David Morin, directeur de recherche au Centre interuniversitaire de recherche sur les relations internationales du Canada et du Québec de l'Université de Sherbrooke, ne s'étonne pas qu'Ottawa prenne son temps avant de modifier le niveau d'avertissement aux Canadiens.

« Jusqu'ici, le risque semblait relativement faible », note-t-il.

« Un gouvernement hésite toujours avant d'aller de l'avant et d'établir des avertissements trop forts, parce que ça a des impacts sur les échanges entre les deux pays sur le plan du tourisme, l'économie, l'aide au développement. Ça peut parfois refroidir les relations diplomatiques avec le pays en question. »

— David Morin

La menace terroriste change en Afrique de l'Ouest

Ces dernières années, la situation sécuritaire a surtout changé en Afrique de l'Ouest avec l'avancée de groupes islamistes radicaux, souligne François Audet.

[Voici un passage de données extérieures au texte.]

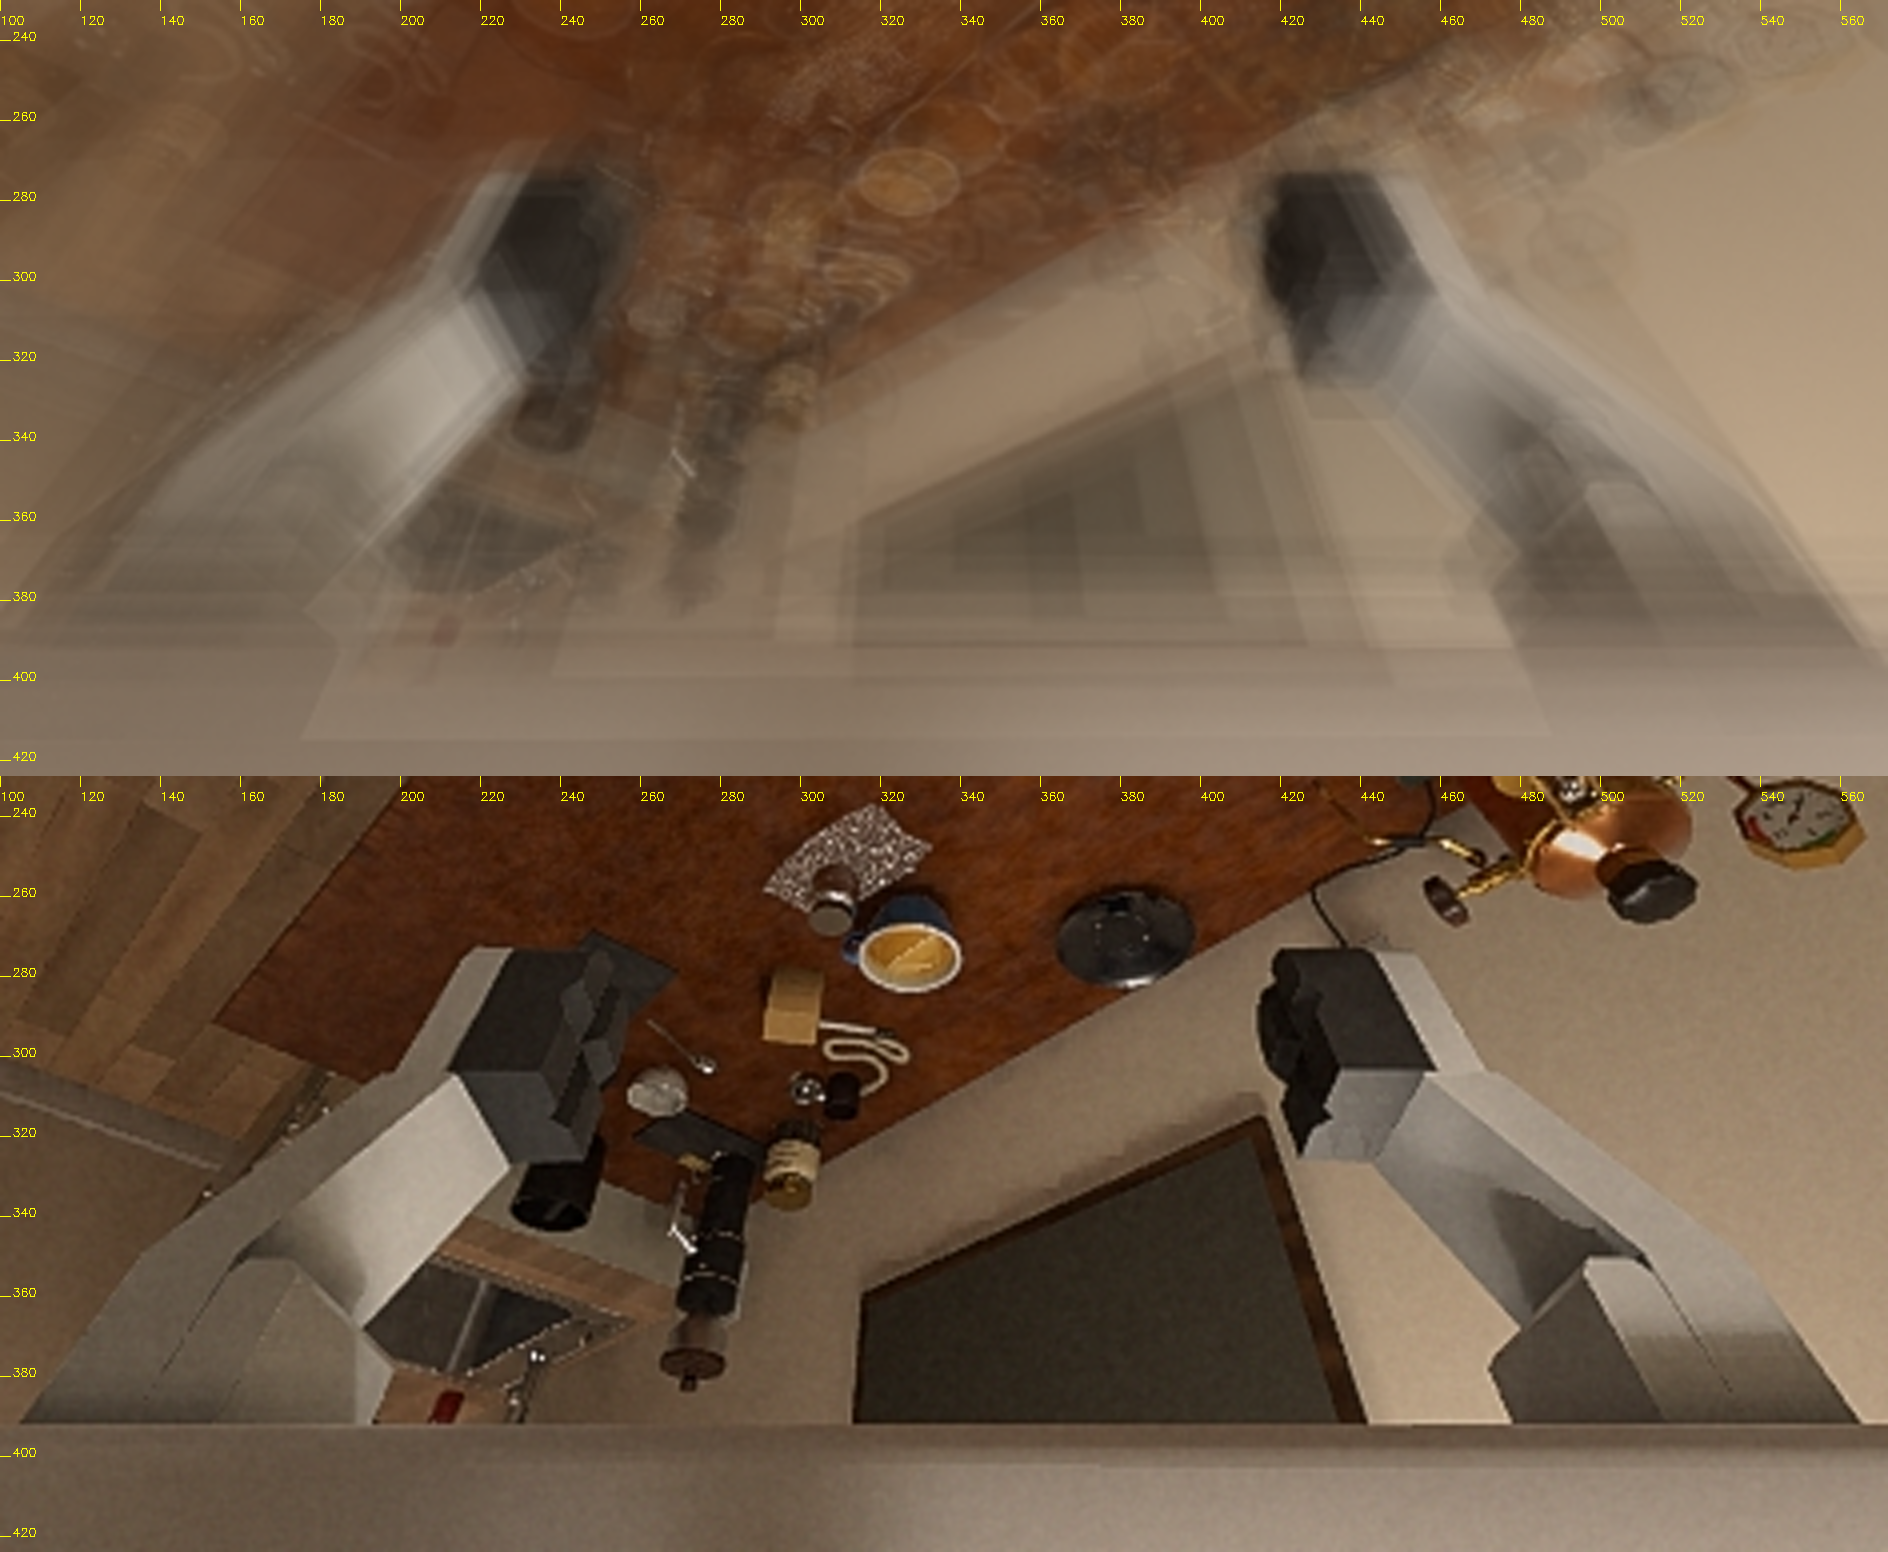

« Avec ce qui s'est passé en Syrie, en Libye, la montée en force de l'État islamique, et les chicanes de territoires entre l'EI, le mouvement de l'AQMI [Al-Qaïda au Maghreb islamique], Boko Haram et les Shabab, tous ces mouvements élargissent leur influence. Des pays, comme le Burkina Faso, qui n'étaient pas sous l'influence de groupes islamistes radicaux, le sont aujourd'hui. »

« C'est clair que le niveau de risque a changé. En quelques années, quelques mois, les étrangers que nous étions sur place sommes devenus des cibles possibles parce que nous représentons l'Occident et que nous sommes face à une organisation qui voit en l'Occident un ennemi à abattre. »

— François Audet

Selon lui, il y a maintenant une fracture géopolitique qui va du Mali à l'Afghanistan. Une fracture qu'on voit en rouge sur la carte.

« À l'intérieur de cette zone, qui est un peu la vision du califat que veut instaurer l'État islamique, les pays, dont certains étaient déjà instables, sont maintenant sous l'influence de groupes islamistes. Ça a changé en deux ou trois ans. Des pays reconnus comme favorables à la coopération sont beaucoup moins envisageables », dit-il.

Des coopérants déjà sur leur garde

De grands organismes de coopération internationale, comme Oxfam Québec, avaient déjà mis en garde leurs employés contre les risques d'attentats au Burkina Faso. Du personnel posté à la frontière avec le Mali avait été rapatrié dans la capitale, et on suggérait aux gens de ne pas se rendre dans les endroits généralement fréquentés par des expatriés.

La coordonnatrice des communications à Oxfam Québec, Justine Lesage, explique que l'organisme ne se fie pas seulement aux avertissements publiés par le gouvernement canadien, mais aussi à son propre réseau d'informateurs locaux pour établir le niveau de risques pour les coopérants et les travailleurs humanitaires.

« Si on se fie juste aux événements qui se sont passés, qu'est-ce qui justifierait qu'on identifie Ouagadougou comme plus à risque que Paris? »

— Justine Lesage

Les six Québécois tués étaient des coopérants d'un autre organisme.

Selon François Audet, « le Canada n'est pas la meilleure de toutes les sources » pour les avertissements de sécurité. « Les organisations humanitaires professionnelles qui sont au front, comme la Croix-Rouge, sont souvent les premières informées par un intermédiaire qu'il va se passer ou qu'il se passe quelque chose. Ils vont croiser des informations officielles et officieuses pour être en mesure d'évaluer les risques pour le personnel sur le terrain. »

Le gouvernement, quant à lui, va davantage se fier au réseau des ambassades et aux organismes de sécurité nationale à travers le monde, explique M. Audet.